Les gouvernements devraient prendre des mesures plus fermes pour couper les revenus du gaz naturel à l’armée

Le logo de l’entreprise pétrolière Total SA, visible sur la façade du siège de la compagnie dans le quartier d'affaires de La Défense, dans la banlieue nord-ouest de Paris. © 2020 AP Photo / Michel Euler

(New York) – Les gouvernements et les entreprises du secteur de l'énergie devraient faire suite à la récente décision des entreprises Chevron et Total SA de suspendre des paiements provenant d'un projet de gazoduc au Myanmar, en prenant des mesures supplémentaires pour couper les financements à la junte militaire du pays, a déclaré Human Rights Watch aujourd'hui. Bien que la décision du 26 mai 2021 reflète un changement dans la manière dont les entreprises traitent avec la junte qui a pris le pouvoir le 1er février et s'est engagée dans une répression brutale depuis, les paiements concernés ne représentent qu'un montant modique par rapport à l'ensemble des revenus tirés du gaz par l'armée.

Les gouvernements et toutes les entreprises du secteur de l'énergie opérant au Myanmar devraient prendre des mesures plus vigoureuses pour empêcher que les revenus du gaz naturel ne soient versés à l'armée du Myanmar. Les revenus du gaz naturel constituent la principale source de revenus en devises étrangères de l'armée, dont environ un milliard de dollars en droits, taxes, redevances, honoraires, droits de douane et autres gains. Les dividendes suspendus par Chevron et Total ne représentent qu'une partie minime de l'ensemble des paiements que le gouvernement perçoit grâce au gaz naturel.

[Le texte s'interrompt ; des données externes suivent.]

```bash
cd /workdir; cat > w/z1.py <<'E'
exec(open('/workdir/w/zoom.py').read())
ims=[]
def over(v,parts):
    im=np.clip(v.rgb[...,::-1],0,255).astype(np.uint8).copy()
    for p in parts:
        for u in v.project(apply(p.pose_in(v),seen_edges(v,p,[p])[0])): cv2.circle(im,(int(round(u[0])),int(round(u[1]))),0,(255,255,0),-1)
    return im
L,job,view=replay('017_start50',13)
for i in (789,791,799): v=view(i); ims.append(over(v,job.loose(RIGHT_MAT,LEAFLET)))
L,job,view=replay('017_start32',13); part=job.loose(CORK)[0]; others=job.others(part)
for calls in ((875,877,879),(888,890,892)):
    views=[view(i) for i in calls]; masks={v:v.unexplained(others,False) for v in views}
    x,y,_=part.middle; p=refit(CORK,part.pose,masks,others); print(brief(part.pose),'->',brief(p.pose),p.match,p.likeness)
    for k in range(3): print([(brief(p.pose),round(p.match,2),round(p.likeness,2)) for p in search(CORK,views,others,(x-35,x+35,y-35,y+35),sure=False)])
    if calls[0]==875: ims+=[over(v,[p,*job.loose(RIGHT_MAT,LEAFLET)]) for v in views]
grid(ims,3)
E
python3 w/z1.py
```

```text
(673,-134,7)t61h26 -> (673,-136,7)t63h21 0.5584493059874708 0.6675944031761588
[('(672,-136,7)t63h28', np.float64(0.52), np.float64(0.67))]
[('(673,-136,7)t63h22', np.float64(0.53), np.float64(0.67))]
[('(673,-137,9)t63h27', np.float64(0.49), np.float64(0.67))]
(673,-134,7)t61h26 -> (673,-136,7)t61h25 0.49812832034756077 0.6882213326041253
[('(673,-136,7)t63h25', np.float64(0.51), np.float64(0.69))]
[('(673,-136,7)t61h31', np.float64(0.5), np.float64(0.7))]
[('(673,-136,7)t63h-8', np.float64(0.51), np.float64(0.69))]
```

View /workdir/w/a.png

« La récente décision de Chevron et Total est un pas dans la bonne direction, mais elle concerne moins de 5 % des revenus du gaz naturel perçus par la junte du Myanmar », a déclaré John Sifton, directeur du plaidoyer pour l'Asie à Human Rights Watch. « Afin d'avoir un réel impact, les gouvernements et les entreprises doivent aller plus loin pour empêcher la junte de recevoir des fonds ou d'accéder aux comptes bancaires sur lesquels sont effectués les paiements. »

La décision annoncée par Total et Chevron ne concerne qu'un dividende de 15 % versé par une société de gazoducs, la Moattama Gas Transportation Company ("Moattama"), sur les bénéfices tirés des frais de transport qu'elle perçoit pour acheminer le gaz du champ gazier offshore de Yadana au Myanmar et en Thaïlande. Total a indiqué que les paiements ont été suspendus à compter du 1er avril.

Avec respectivement 31,2 % et 28,3 % des parts l'entreprise, Total et Chevron sont à eux deux les actionnaires majoritaires de Moattama. La société Myanmar Oil and Gas Enterprise (MOGE), contrôlée par les militaires, détient 15 % des parts, et la société gazière PTT, détenue par l'État thaïlandais, 25,5 %. Total agit en tant qu'"opérateur" des têtes de puits de Yadana et de l'infrastructure du gazoduc de Moattama. Les paiements suspendus sont des dividendes versés à ces sociétés en fonction de leurs parts dans l'actionnariat. Selon les données financières de Moattama, la société a versé à MOGE environ 38 millions de dollars en 2018 et environ 52 millions de dollars en 2019, ce qui est conforme aux rapports de l'ITIE indiquant que les dividendes globaux de MOGE sur le transport du gaz provenant des opérations gazières représentent moins de 7 % des recettes globales de l'État provenant du gaz naturel.

Les communiqués de Total et Chevron ne mentionnent pas les centaines de millions de dollars de droits de douane, de frais et d'impôts supplémentaires que Moattama verse sur des comptes bancaires contrôlés par les militaires birmans. L'annonce ne s'applique pas aux centaines de millions de dollars supplémentaires que MOGE reçoit sur sa part des revenus de la vente de gaz à PTT.

« Bien que seule une part modique des revenus globaux ait été suspendue, la décision de Total et de Chevron signifie qu'au moins certaines entreprises au Myanmar reconnaissent que leurs paiements sur des comptes contrôlés par la junte présentent des risques majeurs pour leur réputation », a déclaré John Sifton.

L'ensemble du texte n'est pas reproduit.